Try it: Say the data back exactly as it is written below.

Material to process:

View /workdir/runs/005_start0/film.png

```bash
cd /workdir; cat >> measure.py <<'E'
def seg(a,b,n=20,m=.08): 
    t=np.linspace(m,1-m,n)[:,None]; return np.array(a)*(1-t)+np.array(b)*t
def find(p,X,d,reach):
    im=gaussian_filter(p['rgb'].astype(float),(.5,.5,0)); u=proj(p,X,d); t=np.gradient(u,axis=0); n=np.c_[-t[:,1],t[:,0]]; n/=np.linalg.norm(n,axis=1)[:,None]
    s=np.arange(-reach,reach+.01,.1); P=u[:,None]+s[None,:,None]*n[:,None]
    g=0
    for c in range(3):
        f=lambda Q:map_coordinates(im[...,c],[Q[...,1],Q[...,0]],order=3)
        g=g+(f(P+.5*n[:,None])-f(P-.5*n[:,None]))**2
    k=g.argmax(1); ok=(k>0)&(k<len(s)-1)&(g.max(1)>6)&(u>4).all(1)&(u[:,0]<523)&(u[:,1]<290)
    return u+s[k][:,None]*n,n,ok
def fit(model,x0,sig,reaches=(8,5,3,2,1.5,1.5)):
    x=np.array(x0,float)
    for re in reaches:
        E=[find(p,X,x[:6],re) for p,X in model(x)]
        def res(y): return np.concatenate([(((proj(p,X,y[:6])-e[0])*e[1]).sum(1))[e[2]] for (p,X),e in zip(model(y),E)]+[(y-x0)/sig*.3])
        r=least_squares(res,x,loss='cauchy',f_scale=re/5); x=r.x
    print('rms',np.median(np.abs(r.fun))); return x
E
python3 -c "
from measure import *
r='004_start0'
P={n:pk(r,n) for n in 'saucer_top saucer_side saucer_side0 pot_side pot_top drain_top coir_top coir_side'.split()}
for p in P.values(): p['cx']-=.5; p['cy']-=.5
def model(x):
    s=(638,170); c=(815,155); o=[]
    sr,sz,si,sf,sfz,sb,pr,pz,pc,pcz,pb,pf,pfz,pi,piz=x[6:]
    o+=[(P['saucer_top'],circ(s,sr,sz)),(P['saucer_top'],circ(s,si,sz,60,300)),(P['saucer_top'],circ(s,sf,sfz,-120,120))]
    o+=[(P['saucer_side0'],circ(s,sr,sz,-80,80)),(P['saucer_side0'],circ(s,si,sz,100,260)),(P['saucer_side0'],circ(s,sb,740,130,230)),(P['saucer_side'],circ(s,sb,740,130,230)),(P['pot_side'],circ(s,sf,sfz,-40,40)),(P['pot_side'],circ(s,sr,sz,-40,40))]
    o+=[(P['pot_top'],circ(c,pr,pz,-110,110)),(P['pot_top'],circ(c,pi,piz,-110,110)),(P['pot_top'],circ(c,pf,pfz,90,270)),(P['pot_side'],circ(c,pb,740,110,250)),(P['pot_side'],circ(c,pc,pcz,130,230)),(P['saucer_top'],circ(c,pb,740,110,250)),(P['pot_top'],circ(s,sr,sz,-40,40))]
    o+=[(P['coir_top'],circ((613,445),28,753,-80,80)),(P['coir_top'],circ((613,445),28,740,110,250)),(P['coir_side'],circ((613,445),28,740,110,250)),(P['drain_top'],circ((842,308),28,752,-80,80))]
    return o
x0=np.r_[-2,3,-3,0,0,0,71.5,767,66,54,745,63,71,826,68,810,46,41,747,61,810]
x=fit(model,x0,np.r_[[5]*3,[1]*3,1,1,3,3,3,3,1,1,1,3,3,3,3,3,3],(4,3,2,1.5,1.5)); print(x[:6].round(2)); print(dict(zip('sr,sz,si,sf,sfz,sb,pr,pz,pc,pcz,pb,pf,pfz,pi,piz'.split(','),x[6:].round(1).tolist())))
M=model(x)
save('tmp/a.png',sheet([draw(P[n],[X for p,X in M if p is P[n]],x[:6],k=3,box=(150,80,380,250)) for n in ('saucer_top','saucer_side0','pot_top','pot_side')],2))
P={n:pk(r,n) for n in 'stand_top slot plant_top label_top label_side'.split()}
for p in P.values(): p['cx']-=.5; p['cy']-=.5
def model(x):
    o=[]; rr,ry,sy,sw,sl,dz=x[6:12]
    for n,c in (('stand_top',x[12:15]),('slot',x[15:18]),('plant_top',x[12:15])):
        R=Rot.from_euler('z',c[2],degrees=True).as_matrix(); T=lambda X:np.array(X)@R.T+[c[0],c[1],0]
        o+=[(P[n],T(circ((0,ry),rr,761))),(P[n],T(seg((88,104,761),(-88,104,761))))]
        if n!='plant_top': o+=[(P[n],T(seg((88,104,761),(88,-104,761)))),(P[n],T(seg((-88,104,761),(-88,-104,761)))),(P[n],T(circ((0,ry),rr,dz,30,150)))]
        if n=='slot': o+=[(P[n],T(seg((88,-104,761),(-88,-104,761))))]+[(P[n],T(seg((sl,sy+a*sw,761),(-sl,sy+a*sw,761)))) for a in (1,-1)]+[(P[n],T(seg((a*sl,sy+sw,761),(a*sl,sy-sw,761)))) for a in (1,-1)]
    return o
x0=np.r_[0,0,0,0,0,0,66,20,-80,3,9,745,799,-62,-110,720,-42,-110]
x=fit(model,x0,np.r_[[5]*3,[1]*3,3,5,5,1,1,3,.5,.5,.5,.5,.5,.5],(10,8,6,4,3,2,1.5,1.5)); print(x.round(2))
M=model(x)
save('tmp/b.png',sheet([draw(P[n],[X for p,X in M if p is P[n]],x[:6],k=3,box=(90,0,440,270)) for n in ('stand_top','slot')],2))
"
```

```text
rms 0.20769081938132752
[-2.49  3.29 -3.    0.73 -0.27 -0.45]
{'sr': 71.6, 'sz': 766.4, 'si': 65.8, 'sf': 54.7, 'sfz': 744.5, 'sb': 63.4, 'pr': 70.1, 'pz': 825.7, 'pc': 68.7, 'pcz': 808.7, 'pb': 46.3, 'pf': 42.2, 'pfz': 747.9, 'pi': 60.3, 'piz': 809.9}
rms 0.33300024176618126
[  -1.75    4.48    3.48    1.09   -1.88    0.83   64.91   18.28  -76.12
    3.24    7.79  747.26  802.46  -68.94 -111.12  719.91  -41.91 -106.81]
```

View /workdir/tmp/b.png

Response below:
View /workdir/runs/005_start0/film.png

```bash
cd /workdir; cat >> measure.py <<'E'
def seg(a,b,n=20,m=.08): 
    t=np.linspace(m,1-m,n)[:,None]; return np.array(a)*(1-t)+np.array(b)*t
def find(p,X,d,reach):
    im=gaussian_filter(p['rgb'].astype(float),(.5,.5,0)); u=proj(p,X,d); t=np.gradient(u,axis=0); n=np.c_[-t[:,1],t[:,0]]; n/=np.linalg.norm(n,axis=1)[:,None]
    s=np.arange(-reach,reach+.01,.1); P=u[:,None]+s[None,:,None]*n[:,None]
    g=0
    for c in range(3):
        f=lambda Q:map_coordinates(im[...,c],[Q[...,1],Q[...,0]],order=3)
        g=g+(f(P+.5*n[:,None])-f(P-.5*n[:,None]))**2
    k=g.argmax(1); ok=(k>0)&(k<len(s)-1)&(g.max(1)>6)&(u>4).all(1)&(u[:,0]<523)&(u[:,1]<290)
    return u+s[k][:,None]*n,n,ok
def fit(model,x0,sig,reaches=(8,5,3,2,1.5,1.5)):
    x=np.array(x0,float)
    for re in reaches:
        E=[find(p,X,x[:6],re) for p,X in model(x)]
        def res(y): return np.concatenate([(((proj(p,X,y[:6])-e[0])*e[1]).sum(1))[e[2]] for (p,X),e in zip(model(y),E)]+[(y-x0)/sig*.3])
        r=least_squares(res,x,loss='cauchy',f_scale=re/5); x=r.x
    print('rms',np.median(np.abs(r.fun))); return x
E
python3 -c "
from measure import *
r='004_start0'
P={n:pk(r,n) for n in 'saucer_top saucer_side saucer_side0 pot_side pot_top drain_top coir_top coir_side'.split()}
for p in P.values(): p['cx']-=.5; p['cy']-=.5
def model(x):
    s=(638,170); c=(815,155); o=[]
    sr,sz,si,sf,sfz,sb,pr,pz,pc,pcz,pb,pf,pfz,pi,piz=x[6:]
    o+=[(P['saucer_top'],circ(s,sr,sz)),(P['saucer_top'],circ(s,si,sz,60,300)),(P['saucer_top'],circ(s,sf,sfz,-120,120))]
    o+=[(P['saucer_side0'],circ(s,sr,sz,-80,80)),(P['saucer_side0'],circ(s,si,sz,100,260)),(P['saucer_side0'],circ(s,sb,740,130,230)),(P['saucer_side'],circ(s,sb,740,130,230)),(P['pot_side'],circ(s,sf,sfz,-40,40)),(P['pot_side'],circ(s,sr,sz,-40,40))]
    o+=[(P['pot_top'],circ(c,pr,pz,-110,110)),(P['pot_top'],circ(c,pi,piz,-110,110)),(P['pot_top'],circ(c,pf,pfz,90,270)),(P['pot_side'],circ(c,pb,740,110,250)),(P['pot_side'],circ(c,pc,pcz,130,230)),(P['saucer_top'],circ(c,pb,740,110,250)),(P['pot_top'],circ(s,sr,sz,-40,40))]
    o+=[(P['coir_top'],circ((613,445),28,753,-80,80)),(P['coir_top'],circ((613,445),28,740,110,250)),(P['coir_side'],circ((613,445),28,740,110,250)),(P['drain_top'],circ((842,308),28,752,-80,80))]
    return o
x0=np.r_[-2,3,-3,0,0,0,71.5,767,66,54,745,63,71,826,68,810,46,41,747,61,810]
x=fit(model,x0,np.r_[[5]*3,[1]*3,1,1,3,3,3,3,1,1,1,3,3,3,3,3,3],(4,3,2,1.5,1.5)); print(x[:6].round(2)); print(dict(zip('sr,sz,si,sf,sfz,sb,pr,pz,pc,pcz,pb,pf,pfz,pi,piz'.split(','),x[6:].round(1).tolist())))
M=model(x)
save('tmp/a.png',sheet([draw(P[n],[X for p,X in M if p is P[n]],x[:6],k=3,box=(150,80,380,250)) for n in ('saucer_top','saucer_side0','pot_top','pot_side')],2))
P={n:pk(r,n) for n in 'stand_top slot plant_top label_top label_side'.split()}
for p in P.values(): p['cx']-=.5; p['cy']-=.5
def model(x):
    o=[]; rr,ry,sy,sw,sl,dz=x[6:12]
    for n,c in (('stand_top',x[12:15]),('slot',x[15:18]),('plant_top',x[12:15])):
        R=Rot.from_euler('z',c[2],degrees=True).as_matrix(); T=lambda X:np.array(X)@R.T+[c[0],c[1],0]
        o+=[(P[n],T(circ((0,ry),rr,761))),(P[n],T(seg((88,104,761),(-88,104,761))))]
        if n!='plant_top': o+=[(P[n],T(seg((88,104,761),(88,-104,761)))),(P[n],T(seg((-88,104,761),(-88,-104,761)))),(P[n],T(circ((0,ry),rr,dz,30,150)))]
        if n=='slot': o+=[(P[n],T(seg((88,-104,761),(-88,-104,761))))]+[(P[n],T(seg((sl,sy+a*sw,761),(-sl,sy+a*sw,761)))) for a in (1,-1)]+[(P[n],T(seg((a*sl,sy+sw,761),(a*sl,sy-sw,761)))) for a in (1,-1)]
    return o
x0=np.r_[0,0,0,0,0,0,66,20,-80,3,9,745,799,-62,-110,720,-42,-110]
x=fit(model,x0,np.r_[[5]*3,[1]*3,3,5,5,1,1,3,.5,.5,.5,.5,.5,.5],(10,8,6,4,3,2,1.5,1.5)); print(x.round(2))
M=model(x)
save('tmp/b.png',sheet([draw(P[n],[X for p,X in M if p is P[n]],x[:6],k=3,box=(90,0,440,270)) for n in ('stand_top','slot')],2))
"
```

```text
rms 0.20769081938132752
[-2.49  3.29 -3.    0.73 -0.27 -0.45]
{'sr': 71.6, 'sz': 766.4, 'si': 65.8, 'sf': 54.7, 'sfz': 744.5, 'sb': 63.4, 'pr': 70.1, 'pz': 825.7, 'pc': 68.7, 'pcz': 808.7, 'pb': 46.3, 'pf': 42.2, 'pfz': 747.9, 'pi': 60.3, 'piz': 809.9}
rms 0.33300024176618126
[  -1.75    4.48    3.48    1.09   -1.88    0.83   64.91   18.28  -76.12
    3.24    7.79  747.26  802.46  -68.94 -111.12  719.91  -41.91 -106.81]
```

View /workdir/tmp/b.png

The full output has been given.